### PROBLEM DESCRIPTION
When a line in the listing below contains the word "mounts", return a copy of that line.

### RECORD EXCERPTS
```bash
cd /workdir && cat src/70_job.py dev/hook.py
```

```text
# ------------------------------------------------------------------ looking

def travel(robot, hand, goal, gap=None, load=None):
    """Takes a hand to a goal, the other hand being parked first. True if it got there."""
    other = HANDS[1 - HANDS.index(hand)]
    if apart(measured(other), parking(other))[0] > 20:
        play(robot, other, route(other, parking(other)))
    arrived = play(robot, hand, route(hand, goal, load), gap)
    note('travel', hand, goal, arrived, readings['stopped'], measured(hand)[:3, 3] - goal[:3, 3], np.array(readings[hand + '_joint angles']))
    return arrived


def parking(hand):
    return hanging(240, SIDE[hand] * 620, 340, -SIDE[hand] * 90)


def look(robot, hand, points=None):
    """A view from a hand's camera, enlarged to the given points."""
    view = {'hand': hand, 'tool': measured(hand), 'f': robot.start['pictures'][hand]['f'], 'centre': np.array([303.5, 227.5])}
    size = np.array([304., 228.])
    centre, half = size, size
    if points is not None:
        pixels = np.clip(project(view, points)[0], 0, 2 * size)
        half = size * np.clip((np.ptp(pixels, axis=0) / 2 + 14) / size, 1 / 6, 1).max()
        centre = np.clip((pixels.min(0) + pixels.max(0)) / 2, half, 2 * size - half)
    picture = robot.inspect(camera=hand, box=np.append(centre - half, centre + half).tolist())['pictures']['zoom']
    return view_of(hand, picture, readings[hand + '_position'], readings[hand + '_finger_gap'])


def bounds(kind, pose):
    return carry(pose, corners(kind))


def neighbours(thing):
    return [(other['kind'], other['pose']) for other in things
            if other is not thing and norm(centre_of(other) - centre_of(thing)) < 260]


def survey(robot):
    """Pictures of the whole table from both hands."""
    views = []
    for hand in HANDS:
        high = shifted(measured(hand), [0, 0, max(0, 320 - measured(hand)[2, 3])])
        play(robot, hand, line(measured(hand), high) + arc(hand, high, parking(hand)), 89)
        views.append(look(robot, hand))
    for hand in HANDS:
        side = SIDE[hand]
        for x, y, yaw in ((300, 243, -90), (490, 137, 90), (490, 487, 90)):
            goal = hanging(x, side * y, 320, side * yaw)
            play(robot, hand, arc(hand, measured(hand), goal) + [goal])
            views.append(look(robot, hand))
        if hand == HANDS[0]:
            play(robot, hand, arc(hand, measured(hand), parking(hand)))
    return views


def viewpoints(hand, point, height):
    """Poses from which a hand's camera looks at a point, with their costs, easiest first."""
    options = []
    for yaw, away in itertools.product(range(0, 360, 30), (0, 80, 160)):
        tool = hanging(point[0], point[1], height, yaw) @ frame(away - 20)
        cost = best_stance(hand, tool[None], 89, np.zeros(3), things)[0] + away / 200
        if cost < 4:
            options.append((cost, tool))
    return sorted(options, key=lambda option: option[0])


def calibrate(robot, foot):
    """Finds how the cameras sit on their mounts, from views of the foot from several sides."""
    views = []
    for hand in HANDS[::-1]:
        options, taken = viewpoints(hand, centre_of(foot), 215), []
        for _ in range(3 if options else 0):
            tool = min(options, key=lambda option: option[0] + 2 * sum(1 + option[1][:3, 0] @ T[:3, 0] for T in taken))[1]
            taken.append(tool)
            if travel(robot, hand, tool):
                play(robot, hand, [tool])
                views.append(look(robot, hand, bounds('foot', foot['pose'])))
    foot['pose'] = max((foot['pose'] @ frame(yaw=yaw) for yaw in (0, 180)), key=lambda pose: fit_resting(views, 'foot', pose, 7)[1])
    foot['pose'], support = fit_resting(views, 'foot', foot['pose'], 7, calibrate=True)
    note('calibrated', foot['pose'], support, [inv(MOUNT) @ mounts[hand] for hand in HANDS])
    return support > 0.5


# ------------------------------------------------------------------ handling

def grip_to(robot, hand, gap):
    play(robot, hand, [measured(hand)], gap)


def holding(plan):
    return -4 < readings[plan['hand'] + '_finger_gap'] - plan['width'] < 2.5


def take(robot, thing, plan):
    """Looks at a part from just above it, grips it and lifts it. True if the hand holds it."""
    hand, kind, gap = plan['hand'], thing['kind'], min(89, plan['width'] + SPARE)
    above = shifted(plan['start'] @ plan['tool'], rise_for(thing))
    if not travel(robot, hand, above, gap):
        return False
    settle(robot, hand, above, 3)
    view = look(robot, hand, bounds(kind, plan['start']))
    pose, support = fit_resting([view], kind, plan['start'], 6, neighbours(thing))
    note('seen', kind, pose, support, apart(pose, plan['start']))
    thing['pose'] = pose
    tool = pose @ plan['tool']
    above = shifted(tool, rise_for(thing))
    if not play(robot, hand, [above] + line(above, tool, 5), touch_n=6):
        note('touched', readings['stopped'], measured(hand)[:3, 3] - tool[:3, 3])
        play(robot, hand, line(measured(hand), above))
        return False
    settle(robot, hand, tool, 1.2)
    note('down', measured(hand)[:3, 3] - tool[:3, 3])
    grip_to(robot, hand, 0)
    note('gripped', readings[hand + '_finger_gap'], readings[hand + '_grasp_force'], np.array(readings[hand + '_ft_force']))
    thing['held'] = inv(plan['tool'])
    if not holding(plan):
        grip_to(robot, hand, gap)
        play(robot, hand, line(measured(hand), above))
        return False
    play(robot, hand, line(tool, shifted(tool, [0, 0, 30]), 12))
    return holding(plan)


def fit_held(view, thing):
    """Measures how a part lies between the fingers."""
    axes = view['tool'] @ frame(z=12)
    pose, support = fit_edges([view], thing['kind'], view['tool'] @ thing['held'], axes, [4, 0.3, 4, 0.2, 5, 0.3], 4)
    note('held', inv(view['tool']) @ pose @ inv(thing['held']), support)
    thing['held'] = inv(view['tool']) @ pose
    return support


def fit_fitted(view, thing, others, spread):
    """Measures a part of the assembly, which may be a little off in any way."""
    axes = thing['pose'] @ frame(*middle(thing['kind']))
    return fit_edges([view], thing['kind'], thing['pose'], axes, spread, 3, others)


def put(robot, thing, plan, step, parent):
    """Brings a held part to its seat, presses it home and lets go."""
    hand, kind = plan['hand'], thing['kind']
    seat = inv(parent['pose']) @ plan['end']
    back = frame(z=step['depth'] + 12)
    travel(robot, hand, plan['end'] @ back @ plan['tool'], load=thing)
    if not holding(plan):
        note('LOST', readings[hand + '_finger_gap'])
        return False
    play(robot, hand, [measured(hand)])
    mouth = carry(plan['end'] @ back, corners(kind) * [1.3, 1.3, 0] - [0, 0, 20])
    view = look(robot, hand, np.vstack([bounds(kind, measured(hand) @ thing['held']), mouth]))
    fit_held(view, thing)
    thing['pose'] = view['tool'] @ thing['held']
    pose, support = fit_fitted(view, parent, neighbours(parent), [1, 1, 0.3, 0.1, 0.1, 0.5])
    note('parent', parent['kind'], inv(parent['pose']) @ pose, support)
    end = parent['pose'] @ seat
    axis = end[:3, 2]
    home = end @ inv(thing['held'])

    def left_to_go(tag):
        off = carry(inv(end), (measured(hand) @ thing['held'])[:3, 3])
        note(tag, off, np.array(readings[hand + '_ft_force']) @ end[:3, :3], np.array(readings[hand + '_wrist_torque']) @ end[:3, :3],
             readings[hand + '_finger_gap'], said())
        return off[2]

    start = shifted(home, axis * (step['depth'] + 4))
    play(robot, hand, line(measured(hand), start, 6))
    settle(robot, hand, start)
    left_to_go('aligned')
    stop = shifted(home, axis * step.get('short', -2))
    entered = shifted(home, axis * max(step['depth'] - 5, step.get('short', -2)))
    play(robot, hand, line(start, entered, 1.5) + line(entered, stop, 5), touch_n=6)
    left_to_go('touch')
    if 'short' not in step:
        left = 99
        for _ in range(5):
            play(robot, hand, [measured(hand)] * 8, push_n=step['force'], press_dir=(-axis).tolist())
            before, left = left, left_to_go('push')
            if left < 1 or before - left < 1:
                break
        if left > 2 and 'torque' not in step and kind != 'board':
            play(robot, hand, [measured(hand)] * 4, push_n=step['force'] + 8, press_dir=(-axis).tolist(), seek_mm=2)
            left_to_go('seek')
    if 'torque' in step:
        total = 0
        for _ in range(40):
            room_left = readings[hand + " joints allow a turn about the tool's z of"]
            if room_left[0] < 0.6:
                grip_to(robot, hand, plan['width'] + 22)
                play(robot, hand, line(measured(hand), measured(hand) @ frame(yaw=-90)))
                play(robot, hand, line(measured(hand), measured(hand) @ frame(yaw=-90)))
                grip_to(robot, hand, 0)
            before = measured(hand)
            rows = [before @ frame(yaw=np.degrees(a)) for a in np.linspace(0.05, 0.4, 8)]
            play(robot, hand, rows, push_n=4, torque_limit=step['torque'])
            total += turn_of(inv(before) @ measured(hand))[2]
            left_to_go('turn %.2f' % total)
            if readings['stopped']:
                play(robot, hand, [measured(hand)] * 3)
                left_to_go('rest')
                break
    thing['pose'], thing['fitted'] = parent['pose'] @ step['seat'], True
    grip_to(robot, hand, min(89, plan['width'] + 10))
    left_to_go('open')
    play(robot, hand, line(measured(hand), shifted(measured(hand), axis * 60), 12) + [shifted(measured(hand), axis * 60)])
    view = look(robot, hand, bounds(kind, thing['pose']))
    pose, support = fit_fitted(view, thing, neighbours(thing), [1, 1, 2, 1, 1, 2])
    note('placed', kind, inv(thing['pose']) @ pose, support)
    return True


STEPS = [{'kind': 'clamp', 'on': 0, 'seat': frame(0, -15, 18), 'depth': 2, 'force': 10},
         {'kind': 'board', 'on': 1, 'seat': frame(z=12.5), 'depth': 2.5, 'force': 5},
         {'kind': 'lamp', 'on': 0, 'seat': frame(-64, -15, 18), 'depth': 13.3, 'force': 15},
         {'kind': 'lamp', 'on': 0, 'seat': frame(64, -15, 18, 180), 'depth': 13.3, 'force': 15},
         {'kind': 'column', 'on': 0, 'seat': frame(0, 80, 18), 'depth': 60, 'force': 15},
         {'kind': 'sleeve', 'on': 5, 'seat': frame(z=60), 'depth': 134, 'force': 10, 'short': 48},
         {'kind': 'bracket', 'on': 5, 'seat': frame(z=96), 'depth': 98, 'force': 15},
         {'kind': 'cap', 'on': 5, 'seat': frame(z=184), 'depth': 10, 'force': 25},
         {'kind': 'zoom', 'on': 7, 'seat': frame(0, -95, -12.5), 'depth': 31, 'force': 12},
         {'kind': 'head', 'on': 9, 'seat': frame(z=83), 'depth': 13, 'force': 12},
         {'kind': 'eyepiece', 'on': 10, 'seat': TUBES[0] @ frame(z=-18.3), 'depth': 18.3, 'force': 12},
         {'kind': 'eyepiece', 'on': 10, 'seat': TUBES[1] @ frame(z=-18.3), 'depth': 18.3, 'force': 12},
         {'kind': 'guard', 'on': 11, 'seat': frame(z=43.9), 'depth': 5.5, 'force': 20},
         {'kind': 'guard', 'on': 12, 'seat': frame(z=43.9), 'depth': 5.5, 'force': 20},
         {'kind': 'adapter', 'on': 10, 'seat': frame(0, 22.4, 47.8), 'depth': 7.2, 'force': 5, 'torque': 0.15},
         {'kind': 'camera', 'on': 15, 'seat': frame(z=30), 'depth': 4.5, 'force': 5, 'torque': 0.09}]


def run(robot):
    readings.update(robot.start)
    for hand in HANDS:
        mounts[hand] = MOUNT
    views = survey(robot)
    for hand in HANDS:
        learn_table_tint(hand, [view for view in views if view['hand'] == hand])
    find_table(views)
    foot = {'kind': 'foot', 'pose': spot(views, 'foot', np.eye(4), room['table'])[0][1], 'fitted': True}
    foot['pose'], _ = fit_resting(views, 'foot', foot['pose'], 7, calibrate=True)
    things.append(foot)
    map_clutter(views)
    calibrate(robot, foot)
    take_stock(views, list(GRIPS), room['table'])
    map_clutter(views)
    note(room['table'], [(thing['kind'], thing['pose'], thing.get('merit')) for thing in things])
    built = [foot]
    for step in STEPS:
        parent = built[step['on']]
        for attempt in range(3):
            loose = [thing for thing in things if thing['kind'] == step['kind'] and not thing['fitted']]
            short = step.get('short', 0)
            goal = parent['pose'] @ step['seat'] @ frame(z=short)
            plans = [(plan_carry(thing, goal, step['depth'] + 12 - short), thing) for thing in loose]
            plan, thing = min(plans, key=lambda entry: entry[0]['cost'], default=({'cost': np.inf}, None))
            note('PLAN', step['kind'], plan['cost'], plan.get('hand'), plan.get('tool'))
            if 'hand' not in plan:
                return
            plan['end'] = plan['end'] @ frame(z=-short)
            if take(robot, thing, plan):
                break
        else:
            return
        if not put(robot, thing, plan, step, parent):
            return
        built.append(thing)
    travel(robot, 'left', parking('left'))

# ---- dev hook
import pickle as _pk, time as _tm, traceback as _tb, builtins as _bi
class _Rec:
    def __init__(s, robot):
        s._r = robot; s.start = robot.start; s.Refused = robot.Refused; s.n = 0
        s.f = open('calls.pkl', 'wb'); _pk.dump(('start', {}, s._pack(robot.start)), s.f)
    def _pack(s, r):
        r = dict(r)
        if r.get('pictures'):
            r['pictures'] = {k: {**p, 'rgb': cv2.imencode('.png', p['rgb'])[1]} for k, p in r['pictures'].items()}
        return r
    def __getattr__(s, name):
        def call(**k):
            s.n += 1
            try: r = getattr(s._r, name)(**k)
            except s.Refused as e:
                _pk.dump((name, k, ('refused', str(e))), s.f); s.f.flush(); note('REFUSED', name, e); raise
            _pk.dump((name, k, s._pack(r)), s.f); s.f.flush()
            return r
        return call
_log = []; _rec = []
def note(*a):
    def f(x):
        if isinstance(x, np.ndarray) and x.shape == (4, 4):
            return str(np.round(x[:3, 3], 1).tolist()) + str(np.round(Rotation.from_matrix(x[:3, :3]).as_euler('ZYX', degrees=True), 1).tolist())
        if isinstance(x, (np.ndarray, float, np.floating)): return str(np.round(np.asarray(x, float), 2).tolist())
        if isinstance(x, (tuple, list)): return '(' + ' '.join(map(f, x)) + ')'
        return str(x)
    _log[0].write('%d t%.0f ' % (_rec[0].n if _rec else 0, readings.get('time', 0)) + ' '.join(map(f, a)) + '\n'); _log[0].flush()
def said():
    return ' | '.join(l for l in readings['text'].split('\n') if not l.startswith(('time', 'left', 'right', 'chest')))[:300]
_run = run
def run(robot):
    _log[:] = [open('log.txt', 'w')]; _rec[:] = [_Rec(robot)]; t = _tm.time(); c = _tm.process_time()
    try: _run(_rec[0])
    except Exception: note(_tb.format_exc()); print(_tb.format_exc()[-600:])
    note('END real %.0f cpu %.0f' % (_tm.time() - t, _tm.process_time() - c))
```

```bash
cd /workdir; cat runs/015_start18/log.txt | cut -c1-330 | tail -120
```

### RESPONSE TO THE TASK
    """Finds how the cameras sit on their mounts, from views of the foot from several sides."""
    note('calibrated', foot['pose'], support, [inv(MOUNT) @ mounts[hand] for hand in HANDS])
        mounts[hand] = MOUNT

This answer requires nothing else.